Smoking rules should be sane

I quit smoking last New Year’s Eve. I can’t decide if it was the best decision I ever made, or the worst. Seriously though, one thing is for sure: I’m glad it was up to me to make the decision, not some policy imposed on me. I read the article “Smoking Ban Encourages Quitters” (April 11). I don’t like the notion that this new policy is somehow legitimate. The Clean Air Act, hailed as an excellent “compromise” for smokers and non-smokers alike, is one of the biggest jokes I’ve seen in my four years here at Northern Kentucky University.

But it’s actually not that funny when you think about what it means to be a smoker who follows this policy. It means limiting a freedom to do something you enjoy, for absolutely no logical reason. True, second-hand smoke has been proven to be harmful in many studies. I would challenge that car exhaust is unhealthy to breathe as well, but I don’t see any sweeping movement to ban cars at NKU. One day’s worth of traffic at Northern probably puts out more smoke than a year’s worth of cigarettes.
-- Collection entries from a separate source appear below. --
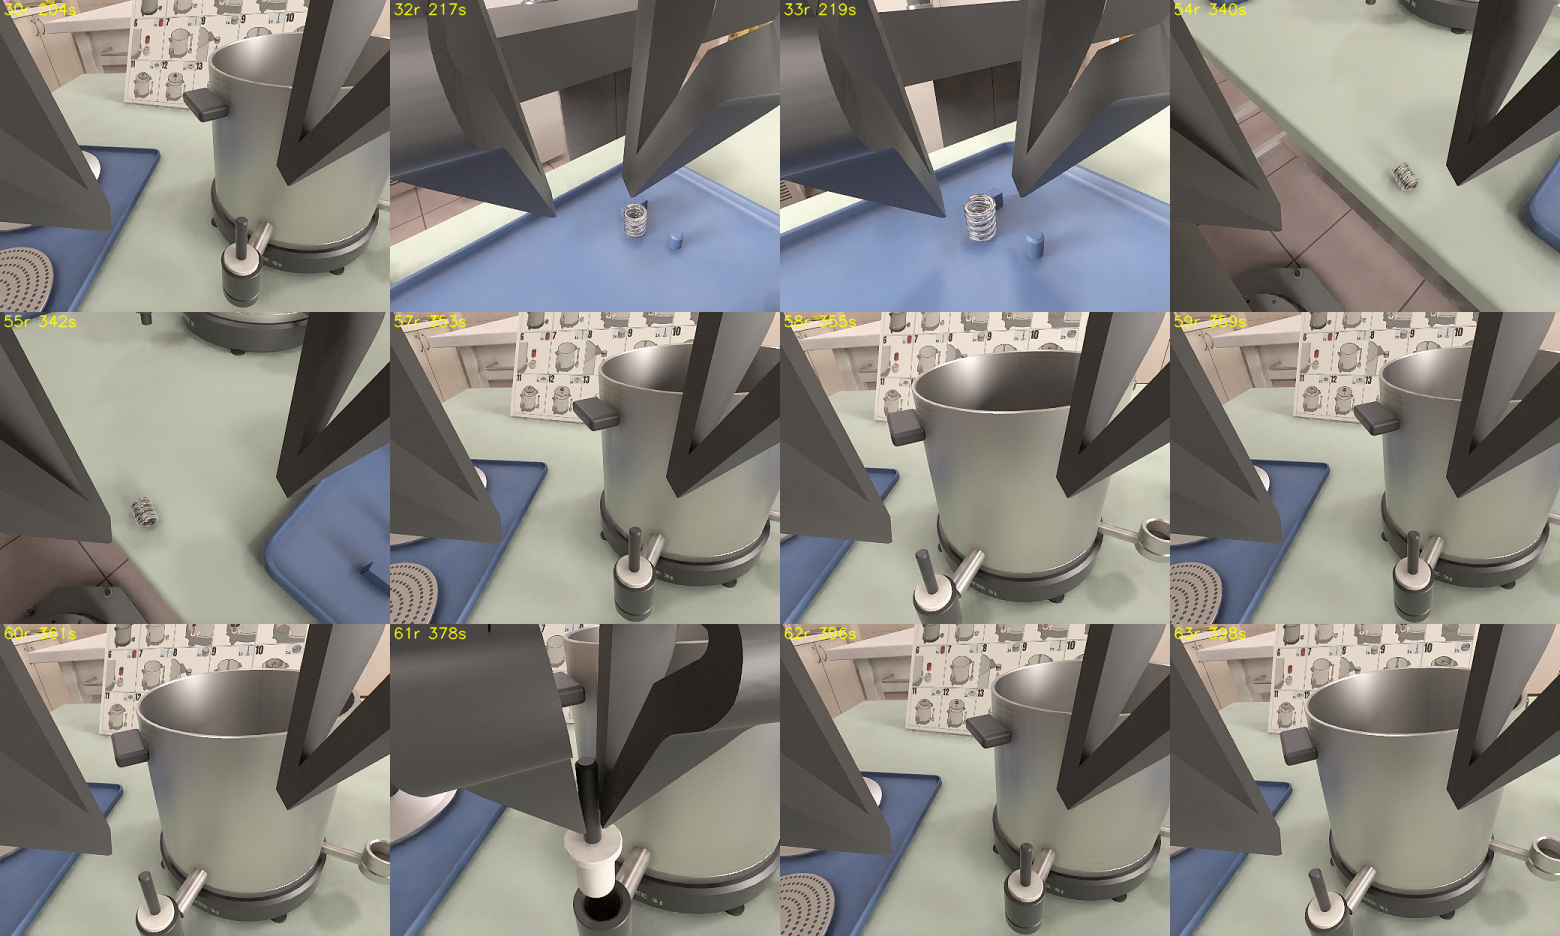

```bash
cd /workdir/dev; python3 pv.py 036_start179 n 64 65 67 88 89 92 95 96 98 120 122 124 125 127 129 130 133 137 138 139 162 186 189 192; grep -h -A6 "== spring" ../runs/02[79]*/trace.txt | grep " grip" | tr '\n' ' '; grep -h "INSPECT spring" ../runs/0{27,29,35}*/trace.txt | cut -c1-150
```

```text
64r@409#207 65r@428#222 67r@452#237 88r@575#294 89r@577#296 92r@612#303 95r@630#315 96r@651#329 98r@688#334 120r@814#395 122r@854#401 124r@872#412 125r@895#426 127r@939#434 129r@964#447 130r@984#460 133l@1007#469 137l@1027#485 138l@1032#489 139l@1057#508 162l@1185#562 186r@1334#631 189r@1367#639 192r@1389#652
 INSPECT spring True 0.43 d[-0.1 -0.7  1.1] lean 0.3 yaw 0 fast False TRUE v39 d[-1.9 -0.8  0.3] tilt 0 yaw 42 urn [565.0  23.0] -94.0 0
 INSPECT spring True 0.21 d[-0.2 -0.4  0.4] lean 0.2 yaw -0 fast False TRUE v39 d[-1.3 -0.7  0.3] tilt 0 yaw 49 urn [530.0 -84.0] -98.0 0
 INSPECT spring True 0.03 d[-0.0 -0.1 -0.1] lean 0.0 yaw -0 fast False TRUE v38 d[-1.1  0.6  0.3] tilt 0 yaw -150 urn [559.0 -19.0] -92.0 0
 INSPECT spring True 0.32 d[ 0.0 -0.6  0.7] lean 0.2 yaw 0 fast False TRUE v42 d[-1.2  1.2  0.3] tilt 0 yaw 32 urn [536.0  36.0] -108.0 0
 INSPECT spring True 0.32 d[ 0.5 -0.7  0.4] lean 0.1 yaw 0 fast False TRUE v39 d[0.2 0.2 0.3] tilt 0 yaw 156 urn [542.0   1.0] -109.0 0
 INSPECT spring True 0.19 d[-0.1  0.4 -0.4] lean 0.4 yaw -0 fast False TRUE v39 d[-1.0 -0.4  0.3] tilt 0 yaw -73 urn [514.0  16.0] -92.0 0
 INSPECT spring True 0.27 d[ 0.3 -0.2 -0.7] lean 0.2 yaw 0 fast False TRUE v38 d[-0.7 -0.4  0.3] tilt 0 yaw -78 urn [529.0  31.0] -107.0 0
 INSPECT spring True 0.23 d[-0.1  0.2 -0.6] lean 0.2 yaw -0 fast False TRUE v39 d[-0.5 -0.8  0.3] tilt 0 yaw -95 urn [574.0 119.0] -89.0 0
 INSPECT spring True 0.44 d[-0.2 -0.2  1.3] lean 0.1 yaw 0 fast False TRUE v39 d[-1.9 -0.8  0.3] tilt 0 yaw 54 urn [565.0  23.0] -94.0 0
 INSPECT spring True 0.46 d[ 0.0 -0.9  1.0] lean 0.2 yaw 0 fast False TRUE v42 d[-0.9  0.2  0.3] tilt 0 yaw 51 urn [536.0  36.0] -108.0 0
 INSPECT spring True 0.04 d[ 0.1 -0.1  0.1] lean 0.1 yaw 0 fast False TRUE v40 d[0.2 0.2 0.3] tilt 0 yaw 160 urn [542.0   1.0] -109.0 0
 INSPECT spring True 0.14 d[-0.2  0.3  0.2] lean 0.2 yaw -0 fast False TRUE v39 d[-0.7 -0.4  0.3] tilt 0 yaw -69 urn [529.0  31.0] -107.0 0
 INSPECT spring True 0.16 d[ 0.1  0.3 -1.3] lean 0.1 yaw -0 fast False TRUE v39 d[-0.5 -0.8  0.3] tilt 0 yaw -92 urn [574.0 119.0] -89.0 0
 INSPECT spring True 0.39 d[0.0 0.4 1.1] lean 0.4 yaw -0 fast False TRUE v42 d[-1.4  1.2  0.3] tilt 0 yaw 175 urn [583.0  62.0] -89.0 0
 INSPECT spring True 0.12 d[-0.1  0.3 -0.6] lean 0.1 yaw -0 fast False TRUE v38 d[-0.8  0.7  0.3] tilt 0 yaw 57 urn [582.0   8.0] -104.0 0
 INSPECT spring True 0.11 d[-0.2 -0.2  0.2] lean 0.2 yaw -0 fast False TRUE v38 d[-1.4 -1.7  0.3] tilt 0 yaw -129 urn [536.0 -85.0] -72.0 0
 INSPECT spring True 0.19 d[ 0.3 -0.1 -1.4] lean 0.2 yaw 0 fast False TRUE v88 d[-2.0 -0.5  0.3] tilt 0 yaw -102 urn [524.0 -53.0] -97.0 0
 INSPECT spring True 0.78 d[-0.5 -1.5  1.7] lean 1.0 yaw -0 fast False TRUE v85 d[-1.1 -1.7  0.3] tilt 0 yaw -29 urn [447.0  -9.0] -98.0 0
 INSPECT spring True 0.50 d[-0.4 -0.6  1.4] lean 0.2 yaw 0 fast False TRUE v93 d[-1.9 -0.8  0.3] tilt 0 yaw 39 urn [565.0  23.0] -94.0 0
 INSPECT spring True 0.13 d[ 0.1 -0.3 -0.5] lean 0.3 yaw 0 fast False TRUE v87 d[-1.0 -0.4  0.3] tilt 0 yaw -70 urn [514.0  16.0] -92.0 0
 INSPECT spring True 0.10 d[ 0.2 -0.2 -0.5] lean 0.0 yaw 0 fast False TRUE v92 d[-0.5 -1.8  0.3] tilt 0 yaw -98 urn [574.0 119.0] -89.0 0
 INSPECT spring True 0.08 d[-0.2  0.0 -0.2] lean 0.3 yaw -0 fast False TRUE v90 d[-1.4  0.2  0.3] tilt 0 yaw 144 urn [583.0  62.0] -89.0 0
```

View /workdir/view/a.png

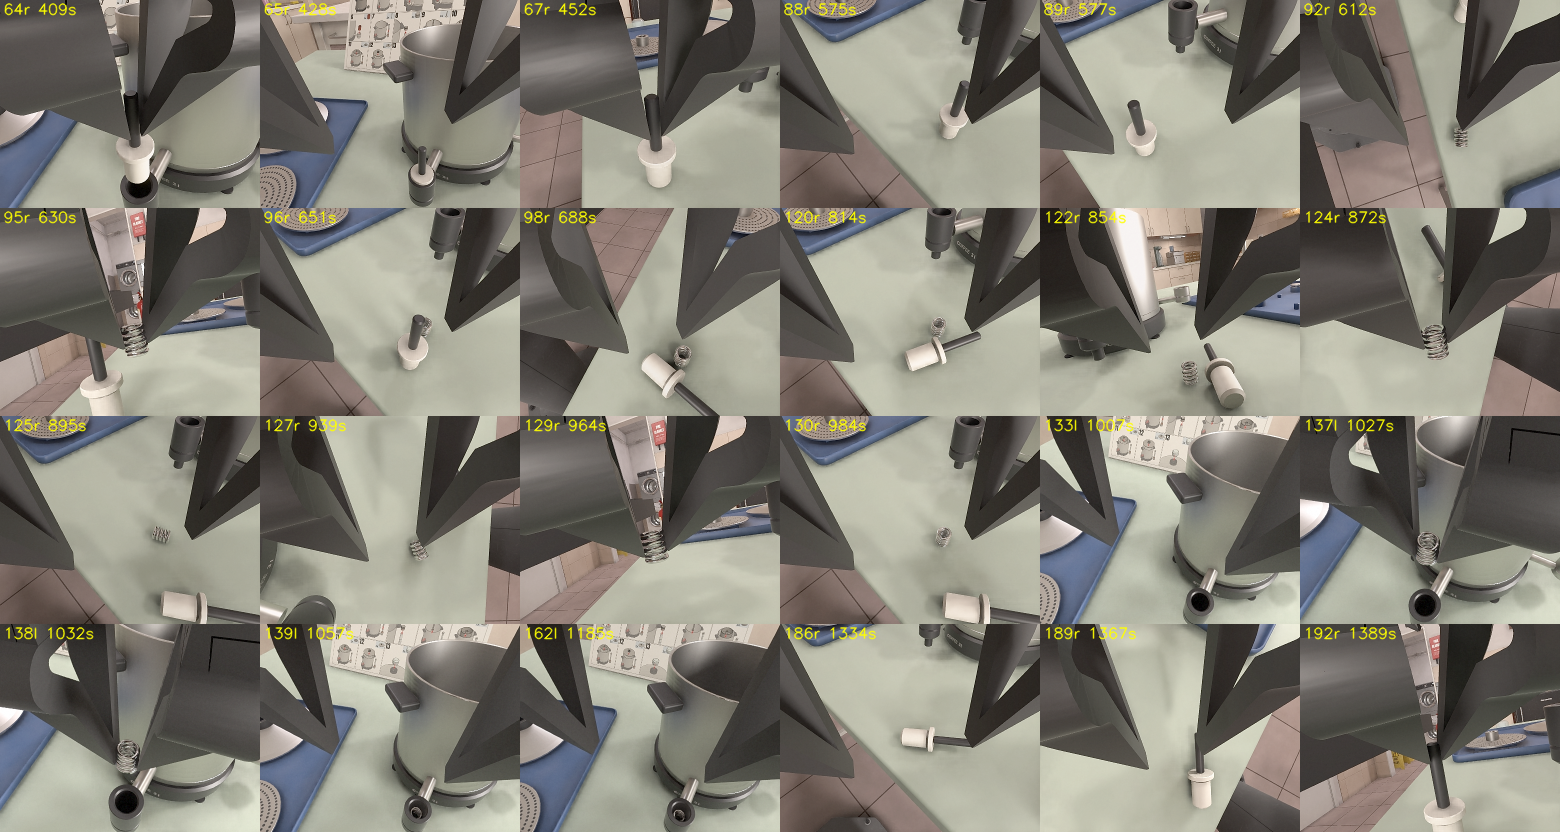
Quick, everyone get out the gas mask! Or just give me a break.

It is trendy today to act like smokers have no rights. Under the almighty veil of “public health,” non-smokers have more of a say when it comes to smoking than smokers do. How ironic, and how sad. Many things in life aren’t universally accepted. But in a free world, ideally, choices should be left for individuals to make. Has that been forgotten?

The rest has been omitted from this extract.